29 April 2018

Lord Egerton's Castle and Menengai Crater at Nakuru; church, sight-seeing, and visiting friends on Easter weekend

From the castle, you can see Menangai Crater on the horizon

Lord Egerton’s Castle: A Monument to Unrequited Love

No love story in colonial Kenya is as tragic as Lord Maurice Egerton's, who sustained two refusals by the woman of his dreams. Enchanted her during a vacation in England, Egerton set out to convince her to marry him and move to Kenya. When he invited her to his home, a thatch-roof six-bedroom, she dismissed the house as being as small as a chicken coop. He misunderstood her refusal, thinking she only refused him because he had a small house. So he decided to go enormously majestic.

Egerton built an elaborate four-story castle with 53 rooms, a symbol of wealth and extravagance. Much of the materials were shipped from Europe; the building engineer was from Rome and 100 construction workers were brought in from Asia and Europe. Guests from Zimbabwe and Malawi attended the housewarming party but the woman for whom it was built dismissed it, leaving in a huff only two hours after arriving. She returned to England and married someone else.
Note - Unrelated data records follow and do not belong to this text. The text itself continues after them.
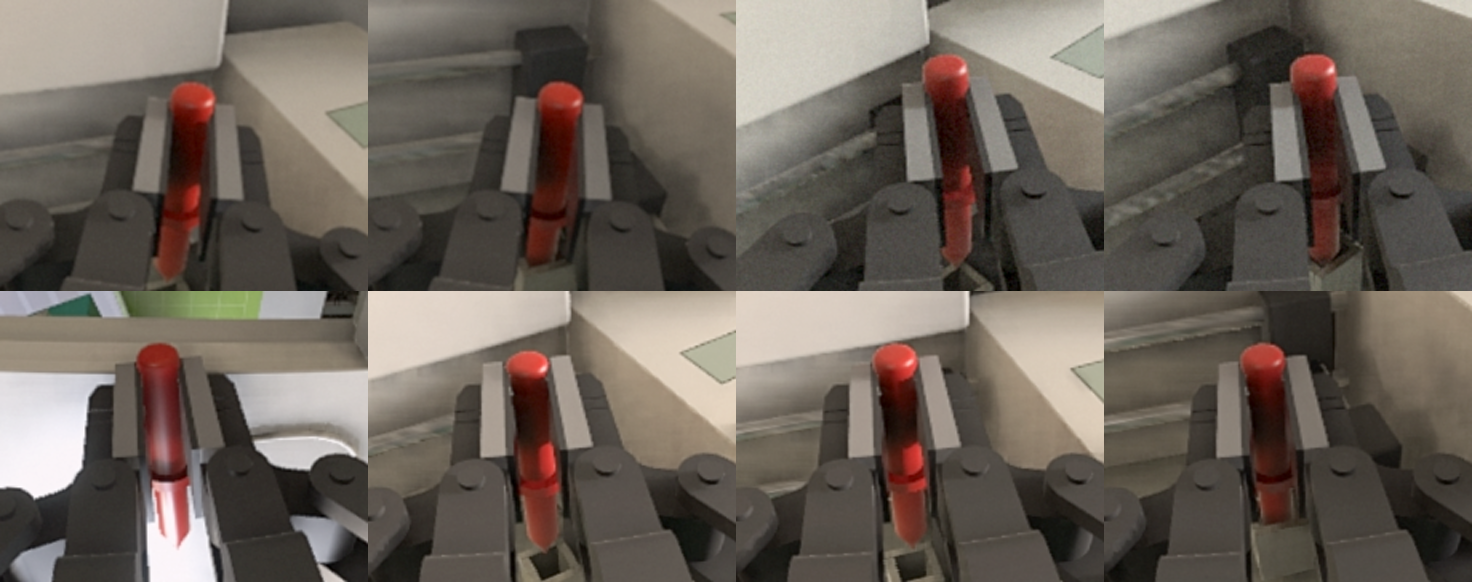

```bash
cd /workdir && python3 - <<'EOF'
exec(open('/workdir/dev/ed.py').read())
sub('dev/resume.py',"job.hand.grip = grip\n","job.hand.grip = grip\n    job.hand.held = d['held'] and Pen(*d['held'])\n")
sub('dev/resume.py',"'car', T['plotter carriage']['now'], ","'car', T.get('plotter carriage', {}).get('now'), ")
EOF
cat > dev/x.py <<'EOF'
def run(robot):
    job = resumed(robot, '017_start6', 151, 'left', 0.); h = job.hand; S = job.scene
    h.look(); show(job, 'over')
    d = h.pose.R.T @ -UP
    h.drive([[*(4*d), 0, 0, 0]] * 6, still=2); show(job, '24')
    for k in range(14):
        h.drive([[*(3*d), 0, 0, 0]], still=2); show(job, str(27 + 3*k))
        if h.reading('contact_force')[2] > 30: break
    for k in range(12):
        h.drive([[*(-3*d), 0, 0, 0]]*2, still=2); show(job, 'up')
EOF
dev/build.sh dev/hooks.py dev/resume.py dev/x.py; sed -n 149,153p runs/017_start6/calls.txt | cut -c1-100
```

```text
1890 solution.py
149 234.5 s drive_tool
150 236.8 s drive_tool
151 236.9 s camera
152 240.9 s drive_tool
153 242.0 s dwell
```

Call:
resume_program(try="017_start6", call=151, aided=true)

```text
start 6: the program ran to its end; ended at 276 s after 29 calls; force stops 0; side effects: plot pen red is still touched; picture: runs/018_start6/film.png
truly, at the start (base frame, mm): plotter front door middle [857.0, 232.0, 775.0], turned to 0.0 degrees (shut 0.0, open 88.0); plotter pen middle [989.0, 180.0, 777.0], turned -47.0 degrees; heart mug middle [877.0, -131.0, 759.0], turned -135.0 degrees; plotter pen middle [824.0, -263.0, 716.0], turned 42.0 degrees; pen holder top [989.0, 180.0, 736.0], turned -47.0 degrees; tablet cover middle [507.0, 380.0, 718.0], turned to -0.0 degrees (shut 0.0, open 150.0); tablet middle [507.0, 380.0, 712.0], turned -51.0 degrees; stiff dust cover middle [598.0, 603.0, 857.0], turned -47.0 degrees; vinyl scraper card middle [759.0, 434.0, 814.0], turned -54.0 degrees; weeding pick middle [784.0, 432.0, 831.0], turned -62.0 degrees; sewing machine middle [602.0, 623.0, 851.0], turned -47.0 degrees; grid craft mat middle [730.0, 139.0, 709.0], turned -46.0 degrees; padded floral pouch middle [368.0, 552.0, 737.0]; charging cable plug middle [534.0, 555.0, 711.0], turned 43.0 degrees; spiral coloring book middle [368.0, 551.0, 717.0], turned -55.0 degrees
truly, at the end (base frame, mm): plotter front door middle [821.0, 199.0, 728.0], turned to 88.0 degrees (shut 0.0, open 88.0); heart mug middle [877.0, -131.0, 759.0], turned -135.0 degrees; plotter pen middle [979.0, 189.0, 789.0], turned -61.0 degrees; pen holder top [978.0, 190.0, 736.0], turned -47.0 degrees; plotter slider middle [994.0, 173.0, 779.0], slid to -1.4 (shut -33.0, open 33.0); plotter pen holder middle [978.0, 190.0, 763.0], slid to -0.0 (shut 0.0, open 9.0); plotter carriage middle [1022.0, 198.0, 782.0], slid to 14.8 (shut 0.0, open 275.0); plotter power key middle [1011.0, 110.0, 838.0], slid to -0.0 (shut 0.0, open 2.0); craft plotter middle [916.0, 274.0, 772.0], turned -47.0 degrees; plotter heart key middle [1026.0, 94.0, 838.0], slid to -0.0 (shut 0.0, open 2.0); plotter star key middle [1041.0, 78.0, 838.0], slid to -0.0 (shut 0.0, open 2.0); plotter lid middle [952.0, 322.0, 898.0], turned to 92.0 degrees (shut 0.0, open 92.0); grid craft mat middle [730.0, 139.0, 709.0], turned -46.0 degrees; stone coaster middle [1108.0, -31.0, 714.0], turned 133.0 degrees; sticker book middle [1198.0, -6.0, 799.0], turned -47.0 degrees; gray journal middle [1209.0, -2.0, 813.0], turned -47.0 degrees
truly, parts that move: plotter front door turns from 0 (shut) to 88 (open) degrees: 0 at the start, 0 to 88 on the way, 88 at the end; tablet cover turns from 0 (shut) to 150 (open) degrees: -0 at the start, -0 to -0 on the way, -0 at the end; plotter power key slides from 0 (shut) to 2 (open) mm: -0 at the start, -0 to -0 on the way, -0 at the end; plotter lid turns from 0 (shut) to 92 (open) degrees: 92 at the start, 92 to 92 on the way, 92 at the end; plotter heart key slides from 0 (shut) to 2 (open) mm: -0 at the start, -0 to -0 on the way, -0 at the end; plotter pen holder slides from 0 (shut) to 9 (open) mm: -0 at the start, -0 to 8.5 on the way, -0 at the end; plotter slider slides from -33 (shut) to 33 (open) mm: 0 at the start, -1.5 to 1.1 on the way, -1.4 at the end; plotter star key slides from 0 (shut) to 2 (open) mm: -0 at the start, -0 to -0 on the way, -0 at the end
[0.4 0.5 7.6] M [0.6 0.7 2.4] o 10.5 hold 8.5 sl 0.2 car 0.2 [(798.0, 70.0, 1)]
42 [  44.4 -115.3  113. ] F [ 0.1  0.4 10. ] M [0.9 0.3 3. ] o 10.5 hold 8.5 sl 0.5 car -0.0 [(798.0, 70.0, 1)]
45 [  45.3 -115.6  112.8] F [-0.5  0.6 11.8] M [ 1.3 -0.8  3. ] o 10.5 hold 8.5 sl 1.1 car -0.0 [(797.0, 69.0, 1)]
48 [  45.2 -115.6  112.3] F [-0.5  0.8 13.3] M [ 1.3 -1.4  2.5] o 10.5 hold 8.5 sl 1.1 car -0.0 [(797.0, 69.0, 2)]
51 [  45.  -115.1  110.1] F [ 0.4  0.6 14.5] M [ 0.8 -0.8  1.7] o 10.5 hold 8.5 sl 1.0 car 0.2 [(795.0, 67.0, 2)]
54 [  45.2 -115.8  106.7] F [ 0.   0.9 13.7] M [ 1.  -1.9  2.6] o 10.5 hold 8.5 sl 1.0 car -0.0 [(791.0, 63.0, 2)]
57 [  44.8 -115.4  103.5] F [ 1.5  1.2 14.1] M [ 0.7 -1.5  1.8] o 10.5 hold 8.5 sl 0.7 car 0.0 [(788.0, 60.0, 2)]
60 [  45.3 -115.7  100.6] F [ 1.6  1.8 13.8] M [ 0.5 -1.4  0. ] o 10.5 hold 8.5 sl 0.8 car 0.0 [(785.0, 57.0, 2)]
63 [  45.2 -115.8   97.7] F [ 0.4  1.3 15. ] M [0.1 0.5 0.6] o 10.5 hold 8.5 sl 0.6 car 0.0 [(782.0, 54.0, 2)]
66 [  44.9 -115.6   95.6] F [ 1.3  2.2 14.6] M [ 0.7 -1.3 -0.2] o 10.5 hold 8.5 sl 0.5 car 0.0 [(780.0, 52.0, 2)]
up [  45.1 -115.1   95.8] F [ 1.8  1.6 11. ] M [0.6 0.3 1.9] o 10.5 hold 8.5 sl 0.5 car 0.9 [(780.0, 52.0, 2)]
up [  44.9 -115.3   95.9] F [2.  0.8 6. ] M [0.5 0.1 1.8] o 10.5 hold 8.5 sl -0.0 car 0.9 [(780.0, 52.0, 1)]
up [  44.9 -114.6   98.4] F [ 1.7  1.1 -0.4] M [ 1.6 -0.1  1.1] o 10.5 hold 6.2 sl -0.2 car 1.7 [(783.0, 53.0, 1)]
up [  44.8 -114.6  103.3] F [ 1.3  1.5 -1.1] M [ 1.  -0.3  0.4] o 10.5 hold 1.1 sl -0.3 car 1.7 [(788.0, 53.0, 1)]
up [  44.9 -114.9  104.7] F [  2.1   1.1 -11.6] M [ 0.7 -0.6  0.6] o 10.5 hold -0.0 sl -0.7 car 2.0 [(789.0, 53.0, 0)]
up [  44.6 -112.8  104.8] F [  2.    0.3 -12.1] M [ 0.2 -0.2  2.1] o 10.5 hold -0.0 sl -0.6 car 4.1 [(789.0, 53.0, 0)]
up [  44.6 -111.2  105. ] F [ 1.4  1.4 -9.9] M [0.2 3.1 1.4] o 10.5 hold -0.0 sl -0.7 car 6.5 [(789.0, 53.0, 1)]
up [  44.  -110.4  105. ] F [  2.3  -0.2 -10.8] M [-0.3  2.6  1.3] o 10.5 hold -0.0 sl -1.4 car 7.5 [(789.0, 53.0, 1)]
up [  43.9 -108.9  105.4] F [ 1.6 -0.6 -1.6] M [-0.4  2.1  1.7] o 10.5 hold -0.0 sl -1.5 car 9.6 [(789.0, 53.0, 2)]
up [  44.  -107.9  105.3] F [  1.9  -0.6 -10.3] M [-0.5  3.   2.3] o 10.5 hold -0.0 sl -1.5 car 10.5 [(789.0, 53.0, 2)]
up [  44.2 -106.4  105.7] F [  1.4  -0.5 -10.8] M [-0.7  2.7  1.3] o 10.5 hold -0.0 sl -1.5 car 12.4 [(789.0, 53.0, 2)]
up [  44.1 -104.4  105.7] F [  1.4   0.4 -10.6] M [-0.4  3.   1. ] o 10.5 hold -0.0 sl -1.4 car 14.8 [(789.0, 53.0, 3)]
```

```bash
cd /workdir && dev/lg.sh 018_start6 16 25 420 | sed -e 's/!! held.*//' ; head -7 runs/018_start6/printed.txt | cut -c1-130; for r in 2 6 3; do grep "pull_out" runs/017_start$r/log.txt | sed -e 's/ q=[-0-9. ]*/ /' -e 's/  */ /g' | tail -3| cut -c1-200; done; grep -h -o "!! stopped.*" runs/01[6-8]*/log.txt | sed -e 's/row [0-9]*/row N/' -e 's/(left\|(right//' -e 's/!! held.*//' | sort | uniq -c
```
Lord Egerton became a recluse, closing his castle to everyone except a small group of friends, doctors, servants, and overseas bands he invited to entertain him. All the visitors had to leave their female companions at least eight miles from the castle. Egerton (1874-1958) put his energies and fortune into agriculture, founding the Egerton Agricultural College, now part of Egerton University. He was also a pioneer aviator, avid traveler, farmer, wild-game hunter, and amateur filmmaker.

I've been at Menengai Crater a few times in the past, but this time I wanted to log an Earth GeoCache.

Menengai Crater, in Kenya's Great Rift Valley, is a massive shield volcano with one of the biggest calderas in the world. It's the largest volcano caldera in Kenya and the second largest in Africa. The volcano formed about 200,000 years ago and the prominent 37-square-mile caldera formed about 8,000 years ago. Volcanic-formed rich loam soils enrich the adjacent farmland around its flanks and the caldera floor is covered with numerous lava flows. The Menengai volcano is considered one of the best-preserved Krakatau-style calderas in the world. Volcanic activity continues and a current geothermal project is underway to produce power.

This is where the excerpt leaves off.